8. L’appello è manifestamente infondato, potendo osservarsi in tal senso:
a) che, come puntualmente rilevato dal primo giudice e non confutato dagli argomenti svolti nell’appello, l’inosservanza del termine di conclusione del procedimento non produce né la consumazione del potere dell’Amministrazione né un vizio di legittimità del provvedimento tardivamente emesso, legittimando al più gli interessati all’attivazione dei rimedi avverso l’inerzia della p.a. (problema che in questo caso non si pone, essendo stata comunque l’istanza dell’odierno appellante riscontrata con provvedimento espresso, ancorché di inammissibilità, nel pieno rispetto dell’articolo 2, comma 1, secondo periodo, della legge 7 agosto 1990, n. 241, introdotto dalla legge 6 novembre 2012, n. 190);
b) che, in linea con la giurisprudenza di questa Sezione, ai fini dell’applicazione dell’articolo 22, comma 5- ter , del d.lgs. 25 luglio 1998, n. 286, la possibilità di rilascio di un permesso di soggiorno per attesa occupazione presuppone pur sempre che un rapporto di lavoro si sia instaurato (cfr. Cons. Stato, sez.
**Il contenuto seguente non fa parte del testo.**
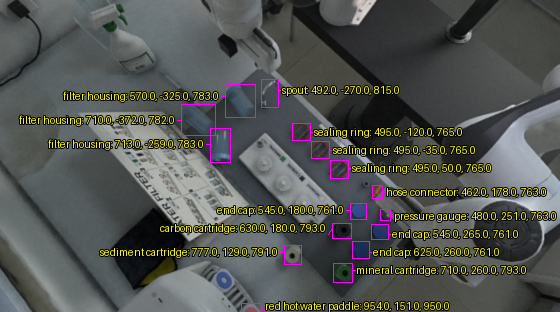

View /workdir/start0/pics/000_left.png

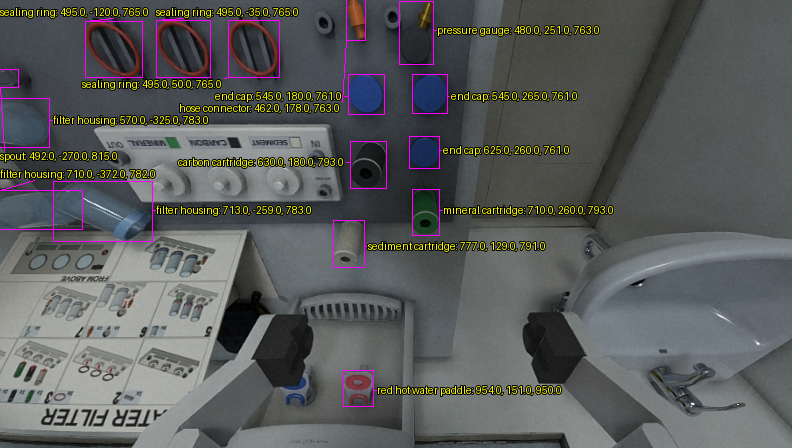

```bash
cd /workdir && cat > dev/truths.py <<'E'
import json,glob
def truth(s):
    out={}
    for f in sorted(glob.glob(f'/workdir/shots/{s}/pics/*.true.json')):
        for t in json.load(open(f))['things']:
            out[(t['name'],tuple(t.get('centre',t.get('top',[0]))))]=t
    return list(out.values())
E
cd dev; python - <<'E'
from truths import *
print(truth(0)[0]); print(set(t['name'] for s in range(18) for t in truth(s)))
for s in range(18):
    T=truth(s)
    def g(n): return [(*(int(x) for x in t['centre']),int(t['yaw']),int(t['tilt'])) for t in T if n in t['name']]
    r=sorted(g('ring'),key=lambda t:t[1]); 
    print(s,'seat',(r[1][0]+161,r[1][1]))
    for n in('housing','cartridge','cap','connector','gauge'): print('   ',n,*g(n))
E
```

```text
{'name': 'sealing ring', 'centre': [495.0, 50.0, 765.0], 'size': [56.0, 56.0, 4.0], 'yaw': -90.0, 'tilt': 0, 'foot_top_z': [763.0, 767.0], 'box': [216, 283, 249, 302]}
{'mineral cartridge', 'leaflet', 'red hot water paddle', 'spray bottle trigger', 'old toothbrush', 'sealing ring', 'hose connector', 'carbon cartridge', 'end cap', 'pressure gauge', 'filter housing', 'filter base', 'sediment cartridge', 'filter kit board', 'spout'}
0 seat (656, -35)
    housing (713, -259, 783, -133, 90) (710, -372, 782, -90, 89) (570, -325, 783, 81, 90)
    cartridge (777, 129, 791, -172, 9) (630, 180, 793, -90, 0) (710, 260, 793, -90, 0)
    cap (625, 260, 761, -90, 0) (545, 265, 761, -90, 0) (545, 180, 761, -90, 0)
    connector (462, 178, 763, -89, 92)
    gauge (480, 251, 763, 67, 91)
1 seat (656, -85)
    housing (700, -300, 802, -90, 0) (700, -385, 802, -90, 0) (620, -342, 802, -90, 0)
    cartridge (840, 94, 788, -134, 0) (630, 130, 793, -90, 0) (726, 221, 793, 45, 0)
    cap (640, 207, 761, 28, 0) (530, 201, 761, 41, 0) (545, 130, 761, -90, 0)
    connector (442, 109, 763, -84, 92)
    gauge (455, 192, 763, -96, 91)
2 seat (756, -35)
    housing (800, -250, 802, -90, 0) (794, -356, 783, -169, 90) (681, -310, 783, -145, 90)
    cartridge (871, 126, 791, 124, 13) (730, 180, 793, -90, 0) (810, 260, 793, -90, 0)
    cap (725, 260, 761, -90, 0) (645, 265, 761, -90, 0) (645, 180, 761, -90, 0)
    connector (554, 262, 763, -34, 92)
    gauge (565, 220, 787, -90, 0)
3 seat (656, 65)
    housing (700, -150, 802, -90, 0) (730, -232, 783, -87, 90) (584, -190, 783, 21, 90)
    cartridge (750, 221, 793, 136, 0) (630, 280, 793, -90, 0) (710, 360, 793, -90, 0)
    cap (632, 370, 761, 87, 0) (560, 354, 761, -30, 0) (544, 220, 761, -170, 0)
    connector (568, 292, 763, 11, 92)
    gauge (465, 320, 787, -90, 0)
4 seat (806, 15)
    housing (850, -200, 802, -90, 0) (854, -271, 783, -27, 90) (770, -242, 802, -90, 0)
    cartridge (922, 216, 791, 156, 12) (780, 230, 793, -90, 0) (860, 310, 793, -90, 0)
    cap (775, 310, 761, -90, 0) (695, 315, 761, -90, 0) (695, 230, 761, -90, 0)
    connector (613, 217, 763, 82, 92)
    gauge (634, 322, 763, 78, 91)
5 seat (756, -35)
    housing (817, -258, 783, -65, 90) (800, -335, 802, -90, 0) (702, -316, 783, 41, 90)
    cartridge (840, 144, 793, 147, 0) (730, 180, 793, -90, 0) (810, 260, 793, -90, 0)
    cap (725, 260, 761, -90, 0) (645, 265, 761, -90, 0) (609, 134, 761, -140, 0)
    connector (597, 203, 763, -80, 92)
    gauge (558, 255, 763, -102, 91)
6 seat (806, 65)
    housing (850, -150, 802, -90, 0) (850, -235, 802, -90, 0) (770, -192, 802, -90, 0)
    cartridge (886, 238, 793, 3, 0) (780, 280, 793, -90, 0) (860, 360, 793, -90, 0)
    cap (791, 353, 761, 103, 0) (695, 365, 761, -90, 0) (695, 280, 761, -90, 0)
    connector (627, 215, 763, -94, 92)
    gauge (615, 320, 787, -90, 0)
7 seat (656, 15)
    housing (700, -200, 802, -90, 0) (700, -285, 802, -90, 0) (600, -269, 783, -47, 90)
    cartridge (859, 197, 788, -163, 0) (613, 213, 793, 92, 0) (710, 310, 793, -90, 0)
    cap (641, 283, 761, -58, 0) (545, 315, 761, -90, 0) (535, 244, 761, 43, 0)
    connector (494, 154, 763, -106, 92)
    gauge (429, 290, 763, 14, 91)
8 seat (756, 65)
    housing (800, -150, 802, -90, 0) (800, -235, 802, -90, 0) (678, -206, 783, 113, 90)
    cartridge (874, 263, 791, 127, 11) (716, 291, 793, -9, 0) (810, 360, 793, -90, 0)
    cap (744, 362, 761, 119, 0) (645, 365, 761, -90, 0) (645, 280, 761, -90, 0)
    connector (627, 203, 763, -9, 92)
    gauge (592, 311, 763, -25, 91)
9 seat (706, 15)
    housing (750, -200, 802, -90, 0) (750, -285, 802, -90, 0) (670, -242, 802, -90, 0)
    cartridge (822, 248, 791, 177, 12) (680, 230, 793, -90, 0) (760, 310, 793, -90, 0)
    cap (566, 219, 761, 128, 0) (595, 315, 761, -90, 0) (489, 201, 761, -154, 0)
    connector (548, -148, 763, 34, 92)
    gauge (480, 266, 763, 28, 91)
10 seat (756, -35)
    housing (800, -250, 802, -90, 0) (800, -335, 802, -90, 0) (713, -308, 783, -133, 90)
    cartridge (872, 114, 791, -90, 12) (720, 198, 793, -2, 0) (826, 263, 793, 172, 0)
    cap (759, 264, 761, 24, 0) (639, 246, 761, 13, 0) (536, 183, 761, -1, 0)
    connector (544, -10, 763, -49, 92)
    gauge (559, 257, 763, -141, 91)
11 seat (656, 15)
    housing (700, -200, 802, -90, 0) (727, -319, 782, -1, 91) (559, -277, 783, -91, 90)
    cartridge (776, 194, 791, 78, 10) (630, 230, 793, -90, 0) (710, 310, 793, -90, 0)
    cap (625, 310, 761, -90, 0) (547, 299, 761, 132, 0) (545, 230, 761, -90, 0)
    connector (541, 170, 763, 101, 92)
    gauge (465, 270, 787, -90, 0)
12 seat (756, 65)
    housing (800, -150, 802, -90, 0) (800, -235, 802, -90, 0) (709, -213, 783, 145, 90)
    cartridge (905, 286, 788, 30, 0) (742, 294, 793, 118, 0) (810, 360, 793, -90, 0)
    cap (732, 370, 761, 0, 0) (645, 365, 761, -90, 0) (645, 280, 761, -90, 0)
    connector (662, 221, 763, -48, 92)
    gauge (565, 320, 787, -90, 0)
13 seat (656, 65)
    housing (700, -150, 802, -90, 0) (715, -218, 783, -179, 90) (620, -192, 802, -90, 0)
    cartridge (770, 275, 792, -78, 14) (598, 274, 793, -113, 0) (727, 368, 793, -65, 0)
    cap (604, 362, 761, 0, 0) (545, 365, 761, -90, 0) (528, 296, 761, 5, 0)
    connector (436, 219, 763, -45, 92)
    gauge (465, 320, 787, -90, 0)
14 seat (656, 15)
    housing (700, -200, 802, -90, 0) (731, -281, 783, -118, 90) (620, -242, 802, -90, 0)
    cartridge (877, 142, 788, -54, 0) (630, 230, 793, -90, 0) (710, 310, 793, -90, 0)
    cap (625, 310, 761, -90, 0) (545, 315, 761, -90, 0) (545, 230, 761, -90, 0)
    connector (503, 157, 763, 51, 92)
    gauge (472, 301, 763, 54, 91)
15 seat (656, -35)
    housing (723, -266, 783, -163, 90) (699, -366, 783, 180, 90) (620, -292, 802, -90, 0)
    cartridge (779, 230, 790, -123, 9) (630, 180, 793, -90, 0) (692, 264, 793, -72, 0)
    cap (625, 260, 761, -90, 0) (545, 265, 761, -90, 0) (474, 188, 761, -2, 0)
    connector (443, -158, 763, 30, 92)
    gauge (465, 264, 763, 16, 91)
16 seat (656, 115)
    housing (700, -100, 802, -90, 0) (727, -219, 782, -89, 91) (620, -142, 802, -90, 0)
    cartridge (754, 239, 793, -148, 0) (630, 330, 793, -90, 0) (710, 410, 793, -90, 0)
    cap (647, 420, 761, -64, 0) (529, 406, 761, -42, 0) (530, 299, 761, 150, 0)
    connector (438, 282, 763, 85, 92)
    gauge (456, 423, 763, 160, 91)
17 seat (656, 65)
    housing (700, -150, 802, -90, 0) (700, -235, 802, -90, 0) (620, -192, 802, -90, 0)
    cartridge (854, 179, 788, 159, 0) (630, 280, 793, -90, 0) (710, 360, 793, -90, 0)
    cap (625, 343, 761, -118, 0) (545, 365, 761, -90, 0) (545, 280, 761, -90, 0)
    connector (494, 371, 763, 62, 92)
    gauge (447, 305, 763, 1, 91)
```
III, 21 gennaio 2025, n. 399; id., 18 agosto 2022, n. 7245; id., 11 luglio 2021,n. 4151; id., 11 luglio 2018, n. 4237);
c) che, quanto alla Circolare ministeriale del 20 agosto 2007, come condivisibilmente osservato dall’Amministrazione in primo grado, la stessa si riferisce all’ipotesi “fisiologica” di visto d’ingresso per lavoro subordinato e non a quelle – come nel caso che qui occupa – di ingresso per lavoro stagionale, laddove la scadenza del nulla osta determina una condizione di irregolarità che è ostativa anche al rilascio del permesso di soggiorno per attesa occupazione;
d) che, quanto alla lamentata disparità di trattamento rispetto ad altri lavoratori che avevano ricevuto nulla osta con lo stesso datore di lavoro (su cui il primo giudice non si è pronunciato), l’appellante non ha documentato alcunché in ordine alla posizione di tali soggetti, sicché non è dato verificare in primis se si tratti di situazioni identiche (in teoria, questi potrebbero avere presentato l’istanza tempestivamente, al contrario dell’odierno istante), il che inficia in radice la dedotta censura di disparità.
9. Per quanto esposto, l’appello deve essere respinto, pur potendosi disporre la compensazione delle spese di lite in considerazione del tenore delle difese in atti delle parti intimate.
P.Q.M.
Il Consiglio di Stato in sede giurisdizionale (Sezione Terza), definitivamente pronunciando sull’appello, come in epigrafe proposto, lo respinge.
Spese di lite compensate.
Ritenuto che sussistano i presupposti di cui all’articolo 52, commi 1 e 2, del decreto legislativo 30 giugno 2003, n. 196 (e degli articoli 5 e 6 del Regolamento (UE) 2016/679 del Parlamento europeo e del Consiglio del 27 aprile 2016), a tutela dei diritti o della dignità della parte interessata, manda alla Segreteria di procedere all’oscuramento delle generalità delle parti private.
Così deciso in Roma nella camera di consiglio del giorno 20 marzo 2025 con l’intervento dei magistrati:
Raffaele Greco, Presidente
Stefania Santoleri, Consigliere
Giovanni Pescatore, Consigliere, Estensore
Giovanni Tulumello, Consigliere
Antonio Massimo Marra, Consigliere
| L'ESTENSORE | IL PRESIDENTE |
| Giovanni Pescatore | Raffaele Greco |
IL SEGRETARIO
In caso di diffusione omettere le generalità e gli altri dati identificativi dei soggetti interessati nei termini indicati.